Michael Jackson em sua câmara hiperbárica particular
Enquanto o Brasil dava tímidos passos rumo à medicina hiperbárica, os EUA passavam à produção em escala de toda sorte de equipamentos, desde os ambientes coletivos aos pequenos exóticos modelos pessoais, que mais parece abrigarem defuntos: esquifes de aparência lúgubre com tampa de vidro, como o usado em casa pelo cantor Michael Jackson para rejuvenescer, manter a pele e cabelos suaves e  estender seus dias (chegou a declarar, espalhafatosamente, que viveria 300 anos). As câmaras particulares existem no Brasil nos lares dos mais ricos, excêntricos e até no de ao menos um de nossos jogadores de futebol.
Compressão no voo
Em setembro de 2018 meu médico descobriu um abscesso interno na perna que deveria ser operado imediatamente. No mesmo dia, subimos à sala de cirurgia do hospital do convênio para o procedimento. Dias depois, após a retirada do dreno, ele achou por bem nos aliarmos a um coadjuvante inusitado para a rápida cura total: a câmara hiperbárica, e a mais próxima conveniada estava em Sorocaba, a 50 minutos de Tatuí. Pois logo iniciamos as 15 viagens de 50 minutos e as jornadas plenas de imaginação em um cilindro que mais parecia um submarino inerte, como que naufragado com suas escotilhas no fundo de algum mar do Pacífico. A compressão de oxigênio puro chega a 2 ATM, ou Atmosferas (nos EUA até 3), razão pela qual é preciso fazer os ouvidos driblarem a pressão do oxigênio com movimentos dos maxilares, tal fosse uma decolagem de avião, para evitar certo tipo de ‘entupimento’. Alcançada a compressão, um filmezinho para distrair os confinados durante a sessão de uma hora e meia, fora preliminares. (Detalhe: no Brasil, somente em 1995 o CFM aprovou a técnica).

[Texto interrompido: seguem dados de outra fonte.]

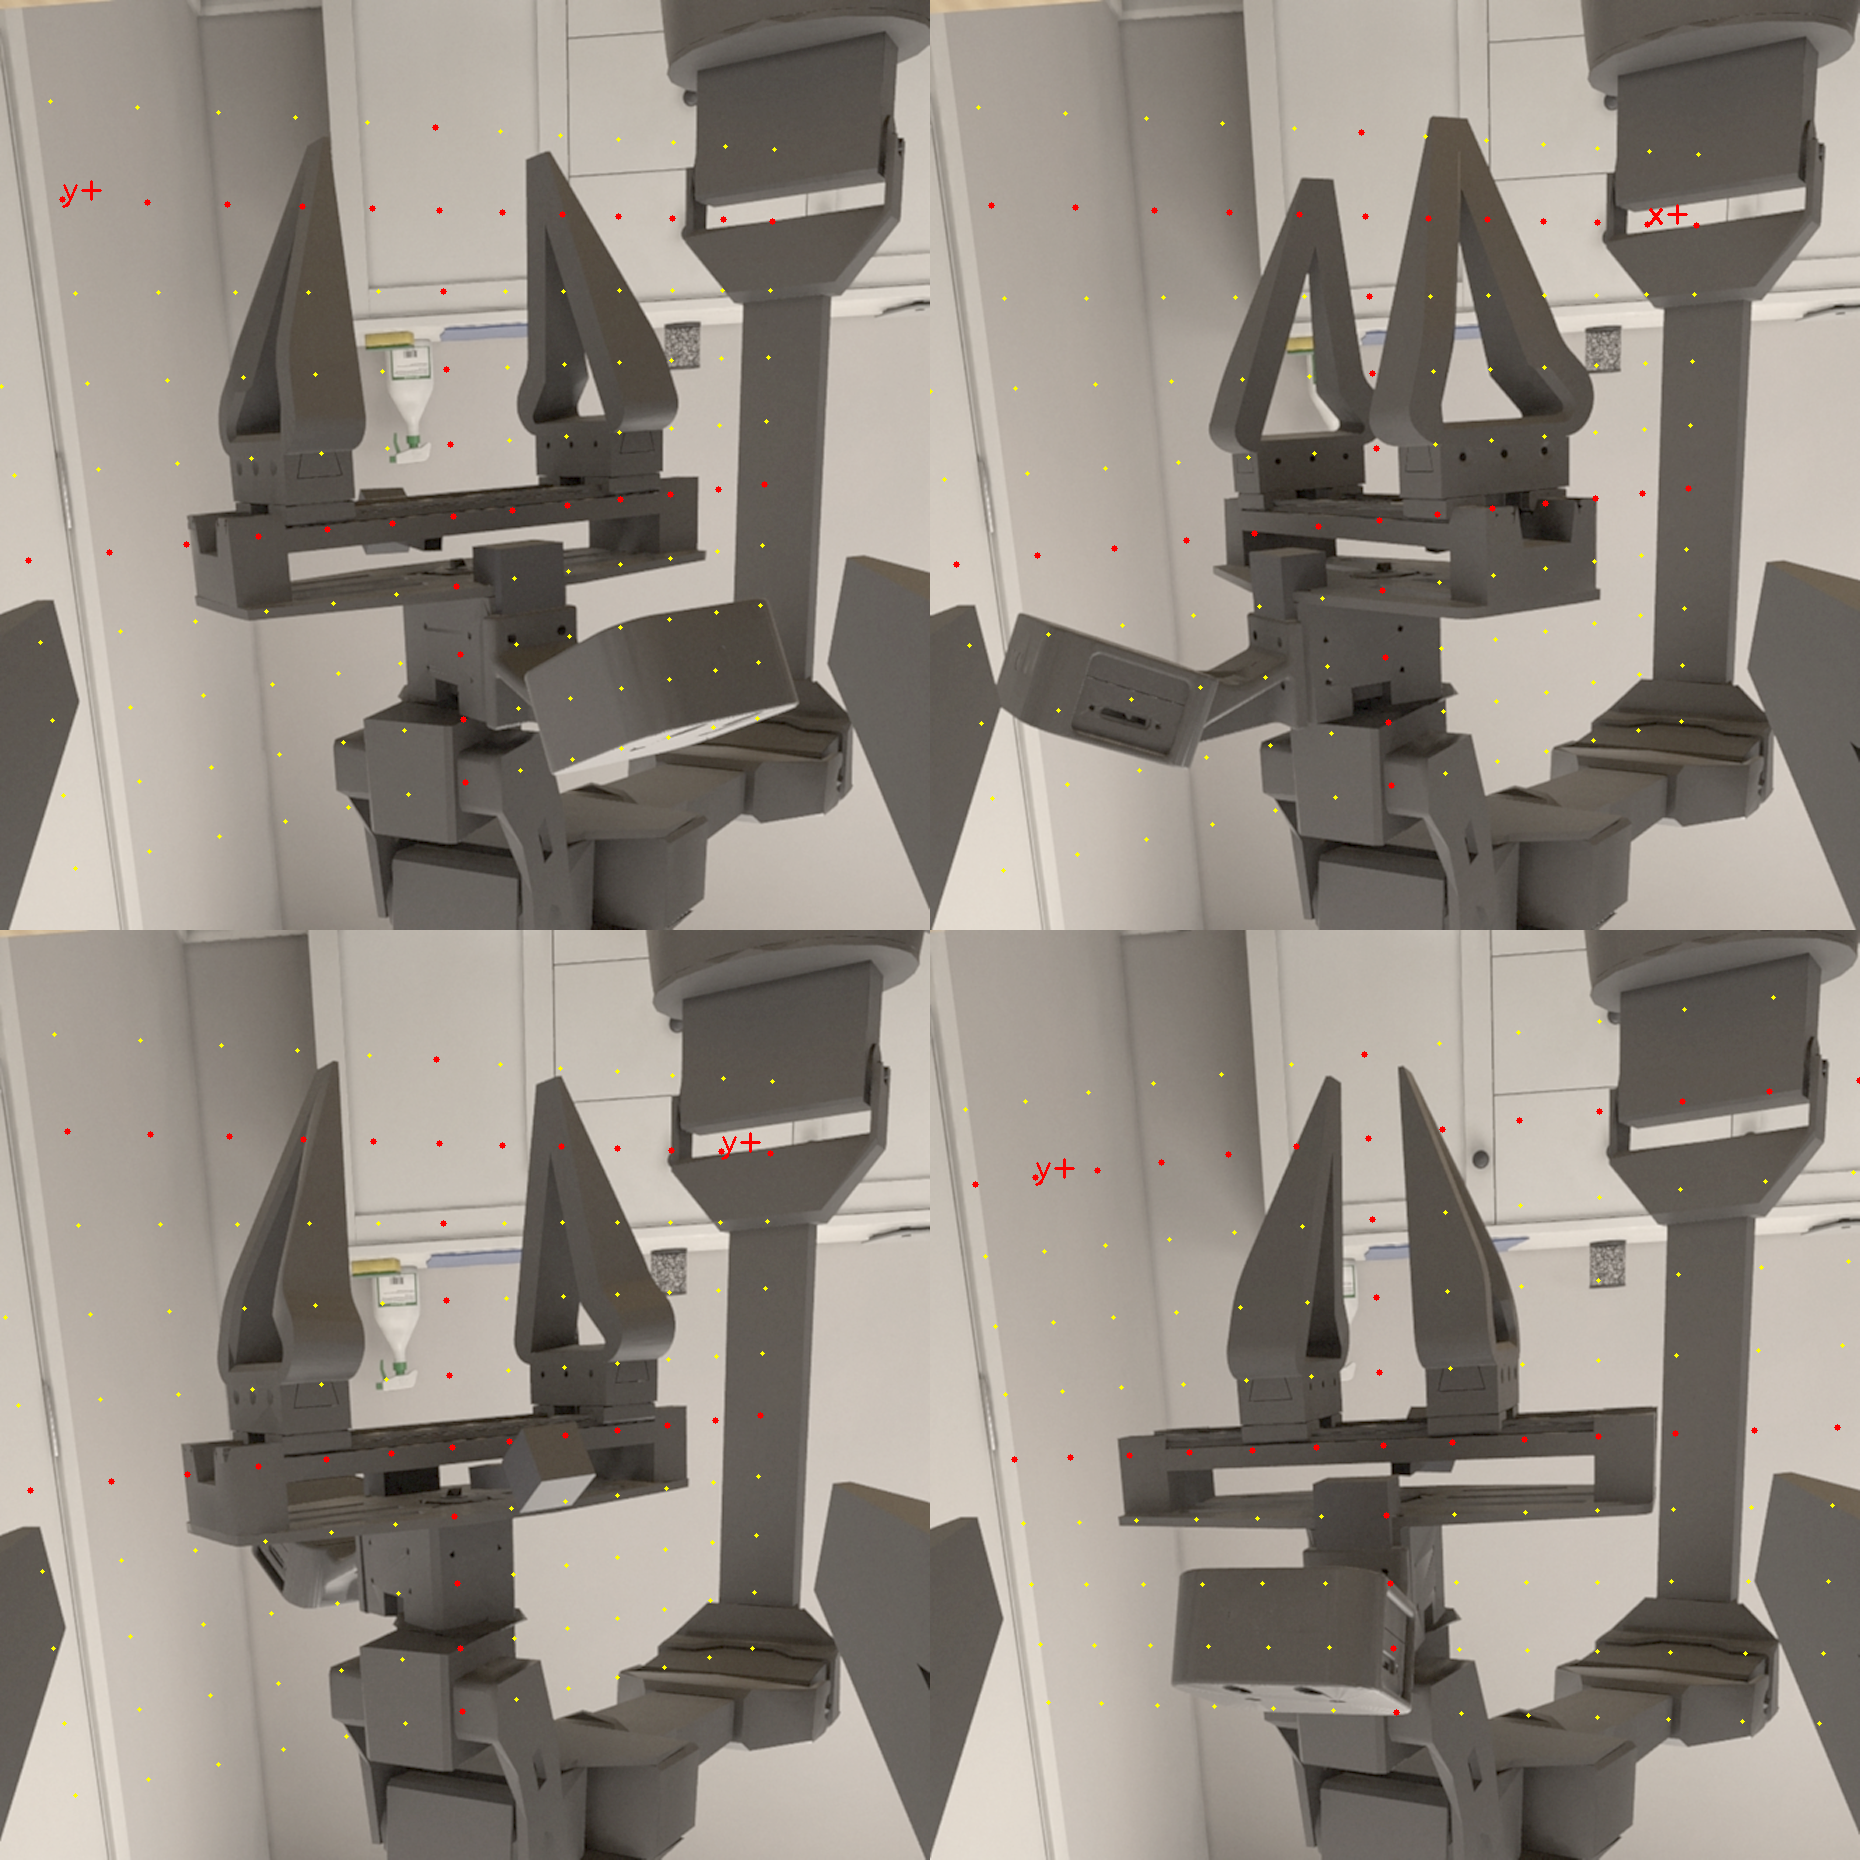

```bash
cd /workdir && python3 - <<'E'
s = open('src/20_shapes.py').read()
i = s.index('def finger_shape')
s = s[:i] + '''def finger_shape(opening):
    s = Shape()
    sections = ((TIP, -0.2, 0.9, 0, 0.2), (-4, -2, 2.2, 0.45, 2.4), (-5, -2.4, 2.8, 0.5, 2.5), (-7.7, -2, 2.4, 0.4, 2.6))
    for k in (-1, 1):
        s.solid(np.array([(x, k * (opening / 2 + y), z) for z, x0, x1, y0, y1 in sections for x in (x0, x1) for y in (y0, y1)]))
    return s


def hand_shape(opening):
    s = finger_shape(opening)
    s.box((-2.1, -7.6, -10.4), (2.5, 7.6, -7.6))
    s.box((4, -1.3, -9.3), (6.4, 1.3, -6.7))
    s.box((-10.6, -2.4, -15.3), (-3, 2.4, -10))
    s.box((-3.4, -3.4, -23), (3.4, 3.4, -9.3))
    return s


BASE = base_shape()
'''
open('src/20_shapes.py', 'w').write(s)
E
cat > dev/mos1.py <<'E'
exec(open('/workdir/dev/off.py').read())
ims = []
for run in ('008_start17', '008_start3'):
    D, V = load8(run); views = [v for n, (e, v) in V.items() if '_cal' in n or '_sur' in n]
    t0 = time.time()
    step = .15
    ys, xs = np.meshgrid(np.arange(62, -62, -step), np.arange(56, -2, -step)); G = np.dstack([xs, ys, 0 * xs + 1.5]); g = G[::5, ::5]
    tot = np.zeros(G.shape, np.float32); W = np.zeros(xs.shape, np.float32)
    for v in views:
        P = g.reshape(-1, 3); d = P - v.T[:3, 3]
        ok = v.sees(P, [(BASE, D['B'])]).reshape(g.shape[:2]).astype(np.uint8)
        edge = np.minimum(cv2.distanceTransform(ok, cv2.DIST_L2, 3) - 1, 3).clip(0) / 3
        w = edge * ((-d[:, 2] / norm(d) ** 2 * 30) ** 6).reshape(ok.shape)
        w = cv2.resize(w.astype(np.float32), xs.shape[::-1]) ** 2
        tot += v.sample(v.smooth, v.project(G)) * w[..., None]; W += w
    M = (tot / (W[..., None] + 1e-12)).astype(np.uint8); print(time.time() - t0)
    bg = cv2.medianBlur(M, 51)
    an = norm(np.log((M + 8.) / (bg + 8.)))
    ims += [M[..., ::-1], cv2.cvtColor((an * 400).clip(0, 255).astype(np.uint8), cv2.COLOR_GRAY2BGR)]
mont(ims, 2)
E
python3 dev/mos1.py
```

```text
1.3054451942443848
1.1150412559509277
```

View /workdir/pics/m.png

Tubo de compressão coletivo
Cabe alertar os que sofrem de claustrofobia (leva-se mais de 10 min. para despressurizar a câmara e abrir a porta), hipertensão aguda, gravidez, diabetes descontrolada e outros. Esses devem conversar com seus médicos caso sofram de algum desses males. No meu "tubo" ‘viajavam’ duas adolescentes na faixa dos 15 anos, um rapaz acidentado, uma senhora bem idosa em cadeira de rodas e outros dois. Minha cirurgia e debelo da infecção tiveram resultados surpreendentes e rápidos, claro que tendo a câmara coadjuvante de duas belas intervenções feitas pelo médico do hospital.
Floresta Amazônica
O Brasil possui – ainda - 85% da floresta amazônica, o chamado ‘pulmão do mundo’.  Era esse elemento precioso, que responde por “O2”, que nos dava uma vida saudável no passado; com o desmatamento, ele é sufocado pelos inimigos CO2, Pb, S02 e outros invasores armados. A defesa do meio ambiente não é modismo, coisa de 'ripongos' nem pecha para fazer troça de ONGs. Trata-se do futuro do planeta.